Testa et al. found that the HFNO2 therapy was not able to affect the partial pressure of carbon dioxide in the arterial blood (PaCO2) in the pediatric population following open-heart surgeries. PaCO2 was used as a primary endpoint as the patients had both cyanotic and cyanotic heart diseases; however, HFNO2 was found to improve PaO2 levels in both categories, and PaO2 was significantly higher in HFNO2 (p-value 0.01). PaO2/FiO2 was found to be also statistically significant (p-value < 0.001) (Testa et al. 2014).

According to Corley’s study, using the HFNO2 therapy resulted in a decrease in respiratory rate by 3.4 breaths/min (95% CI 1.7–5.2) and improved oxygenation. Thus, HFNO2 therapy may be a useful treatment option for patients experiencing respiratory dysfunction post-cardiac surgery, especially those who cannot tolerate non-invasive ventilation and those with BMI ≥ 30 kg/m2 (Corley et al. 2011).

In contradiction to the previous studies, in patients with a BMI ≥ 30 kg/m2, direct extubation onto HFNO2 therapy following cardiac surgery did not improve atelectasis, oxygenation (PaO2/FiO2 in the 24 h post-extubation with a mean of 227.9 for HFNO2 and 253.3 for the control group with p-value 0.08), and respiratory rate (mean was 16.7 in control the group and 17.24 in HFNO2 with a difference of 0.54 and p-value 0.17) when compared to standard oxygen therapy, or reduce the need for escalation of respiratory support, a result found by Corley et al. They suggested further research clarifying the role of HFNO2 therapy (Corley et al. 2015).

As regards the length of the ICU stay in our study, there was the significantly longer length of ICU stay (1.09 ± .29 days) in the HFNO2 group when compared to (1.00 ± .000 day) in the VMO2 group, yet it is clinically insignificant as the increased duration in HFNO2 group can be attributed to the longer weaning of high-flow nasal oxygen therapy applied in our study protocol.

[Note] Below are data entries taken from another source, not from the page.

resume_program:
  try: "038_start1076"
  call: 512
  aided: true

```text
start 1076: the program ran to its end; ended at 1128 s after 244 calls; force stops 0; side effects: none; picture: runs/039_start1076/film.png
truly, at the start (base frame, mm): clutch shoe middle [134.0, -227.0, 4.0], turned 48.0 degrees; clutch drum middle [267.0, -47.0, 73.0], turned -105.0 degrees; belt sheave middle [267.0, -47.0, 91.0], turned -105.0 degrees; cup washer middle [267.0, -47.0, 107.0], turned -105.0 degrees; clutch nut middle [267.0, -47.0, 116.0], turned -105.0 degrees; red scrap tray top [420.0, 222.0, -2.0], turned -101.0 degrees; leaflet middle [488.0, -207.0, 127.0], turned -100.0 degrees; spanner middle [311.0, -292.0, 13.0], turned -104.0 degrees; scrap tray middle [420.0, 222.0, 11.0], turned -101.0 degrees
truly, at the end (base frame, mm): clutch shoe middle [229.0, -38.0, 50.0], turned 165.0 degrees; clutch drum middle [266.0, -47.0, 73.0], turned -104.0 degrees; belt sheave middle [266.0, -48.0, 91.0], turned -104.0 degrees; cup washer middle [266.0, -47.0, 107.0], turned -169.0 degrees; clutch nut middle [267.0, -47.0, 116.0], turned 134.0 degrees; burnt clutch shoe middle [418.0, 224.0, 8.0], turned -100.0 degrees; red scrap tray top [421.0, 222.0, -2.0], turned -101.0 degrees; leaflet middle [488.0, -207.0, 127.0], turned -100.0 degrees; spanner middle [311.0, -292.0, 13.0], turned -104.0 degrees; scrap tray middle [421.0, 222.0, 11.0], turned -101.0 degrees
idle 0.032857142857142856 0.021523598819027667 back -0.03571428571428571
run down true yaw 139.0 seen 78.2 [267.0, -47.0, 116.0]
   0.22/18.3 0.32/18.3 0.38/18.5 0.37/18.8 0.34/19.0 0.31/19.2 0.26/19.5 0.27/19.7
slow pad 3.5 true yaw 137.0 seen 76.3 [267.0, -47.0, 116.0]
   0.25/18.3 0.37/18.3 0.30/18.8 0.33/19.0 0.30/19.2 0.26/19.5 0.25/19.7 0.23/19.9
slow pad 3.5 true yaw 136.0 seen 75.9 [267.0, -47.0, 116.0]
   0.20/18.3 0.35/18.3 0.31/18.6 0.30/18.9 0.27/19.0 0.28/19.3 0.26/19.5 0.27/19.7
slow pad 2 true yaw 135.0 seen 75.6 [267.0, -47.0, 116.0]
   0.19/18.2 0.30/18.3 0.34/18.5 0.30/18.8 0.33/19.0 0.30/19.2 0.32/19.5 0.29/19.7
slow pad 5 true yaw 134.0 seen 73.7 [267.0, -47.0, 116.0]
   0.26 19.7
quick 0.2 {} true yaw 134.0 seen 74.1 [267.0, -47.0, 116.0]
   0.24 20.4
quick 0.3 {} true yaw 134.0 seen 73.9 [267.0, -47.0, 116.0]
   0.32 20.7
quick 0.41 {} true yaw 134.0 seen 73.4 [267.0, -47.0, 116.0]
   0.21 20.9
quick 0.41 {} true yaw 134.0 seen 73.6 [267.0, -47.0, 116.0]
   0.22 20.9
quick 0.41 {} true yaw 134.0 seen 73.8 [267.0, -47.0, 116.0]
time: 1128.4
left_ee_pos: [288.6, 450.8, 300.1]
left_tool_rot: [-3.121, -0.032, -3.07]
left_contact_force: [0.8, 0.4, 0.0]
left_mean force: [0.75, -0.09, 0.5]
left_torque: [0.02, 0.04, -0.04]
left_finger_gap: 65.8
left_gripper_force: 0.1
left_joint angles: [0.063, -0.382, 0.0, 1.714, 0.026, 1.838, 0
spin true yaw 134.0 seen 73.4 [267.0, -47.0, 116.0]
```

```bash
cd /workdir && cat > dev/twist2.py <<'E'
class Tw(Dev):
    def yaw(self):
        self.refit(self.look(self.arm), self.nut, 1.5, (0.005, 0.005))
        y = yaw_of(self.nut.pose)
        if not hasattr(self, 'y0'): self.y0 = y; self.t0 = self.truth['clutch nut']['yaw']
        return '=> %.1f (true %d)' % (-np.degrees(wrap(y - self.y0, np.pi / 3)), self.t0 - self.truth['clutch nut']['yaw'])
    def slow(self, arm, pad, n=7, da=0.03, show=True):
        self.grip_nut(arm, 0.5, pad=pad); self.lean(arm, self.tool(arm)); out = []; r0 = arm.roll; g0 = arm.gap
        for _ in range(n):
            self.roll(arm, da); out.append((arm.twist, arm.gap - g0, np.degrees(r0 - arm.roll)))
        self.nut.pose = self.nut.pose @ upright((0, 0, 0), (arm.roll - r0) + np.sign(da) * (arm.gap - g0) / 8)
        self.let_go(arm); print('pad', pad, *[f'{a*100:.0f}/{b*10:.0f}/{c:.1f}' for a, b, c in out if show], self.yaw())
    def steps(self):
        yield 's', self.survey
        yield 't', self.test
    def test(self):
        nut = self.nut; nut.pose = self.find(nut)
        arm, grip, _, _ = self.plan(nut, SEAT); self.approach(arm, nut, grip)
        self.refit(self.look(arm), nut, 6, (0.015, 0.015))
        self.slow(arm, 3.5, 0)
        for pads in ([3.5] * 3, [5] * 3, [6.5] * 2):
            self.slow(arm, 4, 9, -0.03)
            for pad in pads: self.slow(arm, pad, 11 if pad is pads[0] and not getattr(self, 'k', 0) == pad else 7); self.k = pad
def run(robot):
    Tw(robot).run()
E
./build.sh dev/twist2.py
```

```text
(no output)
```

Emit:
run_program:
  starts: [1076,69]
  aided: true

According to Xiang et al., when compared to conventional oxygen therapy, HFNO2 therapy reduced the rate of intubation or non-invasive ventilation for respiratory failure in postoperative patients at high risk of pulmonary complications, but did not reduce the length of stay in the hospital or ICU, the rate of oxygen requirement after discontinuation, or hypoxemia. Although HFNO2 does not reduce mortality, there was little harm associated with its usage, suggesting that it could be a better alternative to conventional oxygen therapy in postoperative patients at high risk of pulmonary complications. Future studies should concentrate on determining which subgroups of postoperative patients are most likely to benefit from HFNO2 therapy (Xiang et al. 2021).

Study limitations

Our study has some limitations, it has a relatively short duration and was limited to 24 h. PaCO2 was not analyzed and the 2-h difference in the ICU stay may not be attributable to the interventions being practiced, but due to logistic issues or the longer weaning hours of the HFNO2 as mentioned in its algorism, the pain assessment was not analyzed and patient satisfaction was not studied, data about complications was not collected, follow-up with CXR and lung U/S were not recorded and analyzed, and hospital stay was not studied; these data can be considered in future studies.

Conclusions

In conclusion, our study has shown that high-flow nasal oxygen therapy in postoperative laparoscopic sleeve gastrectomy patients with atelectasis-maintained oxygenation represented as PaO2 and PaO2/FiO2 higher than the venturi mask and significantly decreased the respiratory rate but did not decrease the length of the ICU stay when compared to venturi mask oxygen therapy.